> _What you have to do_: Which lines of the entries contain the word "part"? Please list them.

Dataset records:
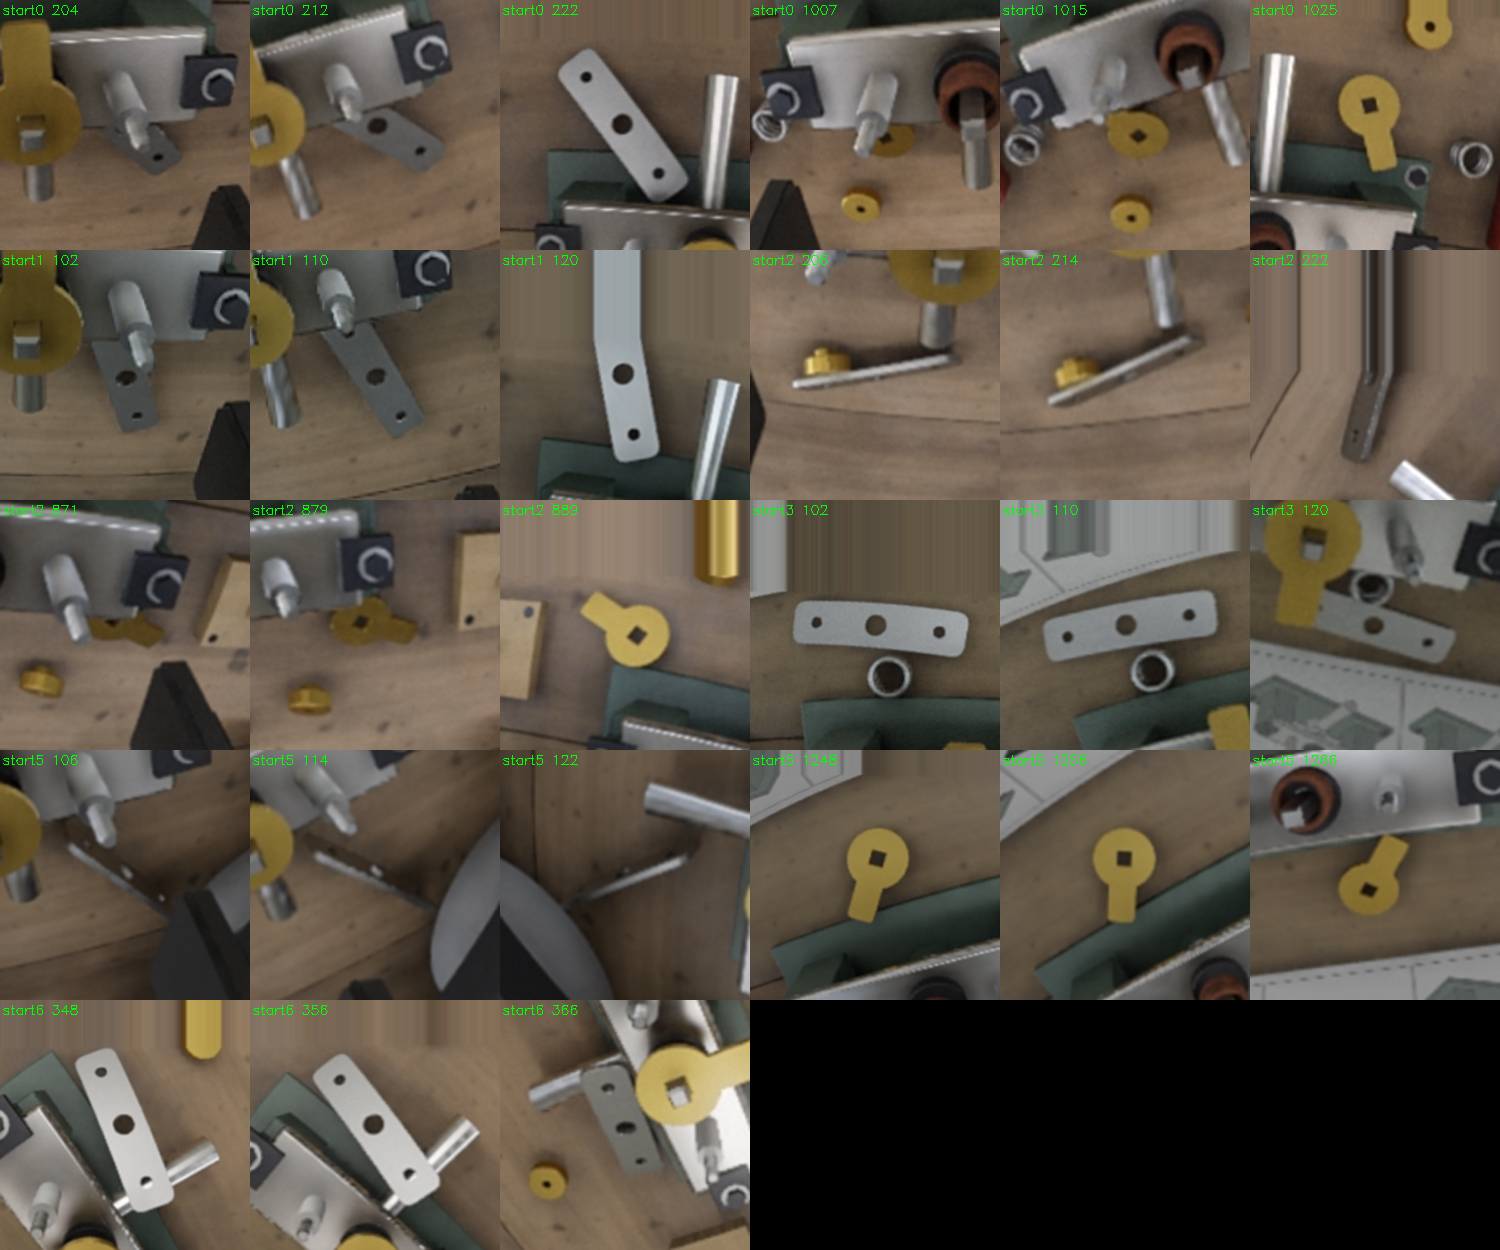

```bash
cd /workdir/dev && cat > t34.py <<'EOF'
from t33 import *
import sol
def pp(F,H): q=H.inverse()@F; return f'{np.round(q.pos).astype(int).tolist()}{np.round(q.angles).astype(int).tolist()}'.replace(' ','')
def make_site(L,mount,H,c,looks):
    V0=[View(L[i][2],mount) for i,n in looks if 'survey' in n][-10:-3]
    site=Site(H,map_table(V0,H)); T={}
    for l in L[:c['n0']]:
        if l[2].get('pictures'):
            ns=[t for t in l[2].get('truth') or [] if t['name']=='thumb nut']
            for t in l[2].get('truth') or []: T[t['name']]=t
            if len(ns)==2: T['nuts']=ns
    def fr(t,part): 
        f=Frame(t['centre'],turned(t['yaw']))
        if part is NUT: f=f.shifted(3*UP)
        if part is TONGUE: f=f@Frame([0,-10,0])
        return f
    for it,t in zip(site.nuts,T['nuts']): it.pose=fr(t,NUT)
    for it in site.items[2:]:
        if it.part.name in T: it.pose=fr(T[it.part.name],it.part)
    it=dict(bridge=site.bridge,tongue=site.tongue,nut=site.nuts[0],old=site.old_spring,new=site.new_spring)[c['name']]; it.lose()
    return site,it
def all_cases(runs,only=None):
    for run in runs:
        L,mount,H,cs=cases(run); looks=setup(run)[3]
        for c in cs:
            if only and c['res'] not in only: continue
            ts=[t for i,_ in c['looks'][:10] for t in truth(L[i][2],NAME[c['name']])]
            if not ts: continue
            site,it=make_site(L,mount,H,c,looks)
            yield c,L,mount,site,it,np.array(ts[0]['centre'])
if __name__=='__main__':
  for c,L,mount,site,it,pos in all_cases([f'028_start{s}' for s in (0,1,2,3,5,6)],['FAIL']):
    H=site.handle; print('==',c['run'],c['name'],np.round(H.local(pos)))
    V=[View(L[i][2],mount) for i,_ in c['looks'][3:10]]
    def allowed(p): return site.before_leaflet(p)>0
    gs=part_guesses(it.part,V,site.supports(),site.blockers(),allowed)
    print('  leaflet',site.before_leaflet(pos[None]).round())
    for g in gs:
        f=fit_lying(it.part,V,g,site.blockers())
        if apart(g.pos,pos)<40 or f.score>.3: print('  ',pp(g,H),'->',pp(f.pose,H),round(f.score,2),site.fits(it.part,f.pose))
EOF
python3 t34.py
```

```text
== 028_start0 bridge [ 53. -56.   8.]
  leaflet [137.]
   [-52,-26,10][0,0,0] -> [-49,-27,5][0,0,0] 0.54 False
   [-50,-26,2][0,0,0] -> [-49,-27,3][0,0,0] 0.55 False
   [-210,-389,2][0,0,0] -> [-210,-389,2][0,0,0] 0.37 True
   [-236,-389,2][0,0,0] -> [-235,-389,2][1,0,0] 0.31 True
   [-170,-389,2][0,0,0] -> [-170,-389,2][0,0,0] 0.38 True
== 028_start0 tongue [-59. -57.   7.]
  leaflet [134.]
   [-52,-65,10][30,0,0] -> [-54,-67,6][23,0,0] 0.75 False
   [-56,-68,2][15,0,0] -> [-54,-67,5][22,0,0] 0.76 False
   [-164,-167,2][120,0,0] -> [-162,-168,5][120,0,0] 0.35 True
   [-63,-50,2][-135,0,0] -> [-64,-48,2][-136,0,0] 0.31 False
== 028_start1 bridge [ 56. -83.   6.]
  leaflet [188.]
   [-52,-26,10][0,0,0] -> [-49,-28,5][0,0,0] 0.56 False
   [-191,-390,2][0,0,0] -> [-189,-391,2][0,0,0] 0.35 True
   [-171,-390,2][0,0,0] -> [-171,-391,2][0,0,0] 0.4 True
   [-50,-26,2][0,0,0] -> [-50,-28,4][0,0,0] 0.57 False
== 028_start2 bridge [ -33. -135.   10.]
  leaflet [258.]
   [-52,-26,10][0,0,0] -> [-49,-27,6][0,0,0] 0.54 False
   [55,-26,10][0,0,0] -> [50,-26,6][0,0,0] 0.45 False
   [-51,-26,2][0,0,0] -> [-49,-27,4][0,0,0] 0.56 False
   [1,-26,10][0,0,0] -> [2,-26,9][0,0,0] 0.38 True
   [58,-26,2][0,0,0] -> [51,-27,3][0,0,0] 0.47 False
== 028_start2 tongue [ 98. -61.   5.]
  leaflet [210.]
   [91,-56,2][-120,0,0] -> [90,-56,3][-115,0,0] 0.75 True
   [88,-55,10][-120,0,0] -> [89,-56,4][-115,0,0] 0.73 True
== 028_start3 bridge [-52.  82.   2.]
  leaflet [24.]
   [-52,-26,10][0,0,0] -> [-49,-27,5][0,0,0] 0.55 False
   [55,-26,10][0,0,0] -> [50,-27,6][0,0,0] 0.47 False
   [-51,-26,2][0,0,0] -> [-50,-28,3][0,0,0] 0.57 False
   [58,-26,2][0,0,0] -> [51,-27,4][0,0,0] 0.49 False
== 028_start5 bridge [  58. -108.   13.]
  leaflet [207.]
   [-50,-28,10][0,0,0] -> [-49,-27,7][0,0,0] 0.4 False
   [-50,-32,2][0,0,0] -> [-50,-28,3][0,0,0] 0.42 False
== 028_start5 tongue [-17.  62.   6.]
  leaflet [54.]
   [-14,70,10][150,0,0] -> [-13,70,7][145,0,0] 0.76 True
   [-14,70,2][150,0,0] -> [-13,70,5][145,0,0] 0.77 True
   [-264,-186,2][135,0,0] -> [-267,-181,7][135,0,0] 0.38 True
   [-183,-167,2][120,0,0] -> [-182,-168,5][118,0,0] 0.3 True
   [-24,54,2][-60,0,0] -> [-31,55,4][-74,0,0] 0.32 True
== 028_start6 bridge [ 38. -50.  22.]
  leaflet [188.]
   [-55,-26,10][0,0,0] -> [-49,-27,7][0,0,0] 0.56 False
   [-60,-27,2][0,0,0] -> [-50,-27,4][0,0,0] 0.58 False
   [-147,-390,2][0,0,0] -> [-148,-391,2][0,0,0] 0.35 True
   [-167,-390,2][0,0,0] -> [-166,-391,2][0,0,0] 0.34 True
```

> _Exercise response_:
    def fr(t,part): 
        if part is NUT: f=f.shifted(3*UP)
        if part is TONGUE: f=f@Frame([0,-10,0])
        if it.part.name in T: it.pose=fr(T[it.part.name],it.part)
    gs=part_guesses(it.part,V,site.supports(),site.blockers(),allowed)
        f=fit_lying(it.part,V,g,site.blockers())
        if apart(g.pos,pos)<40 or f.score>.3: print('  ',pp(g,H),'->',pp(f.pose,H),round(f.score,2),site.fits(it.part,f.pose))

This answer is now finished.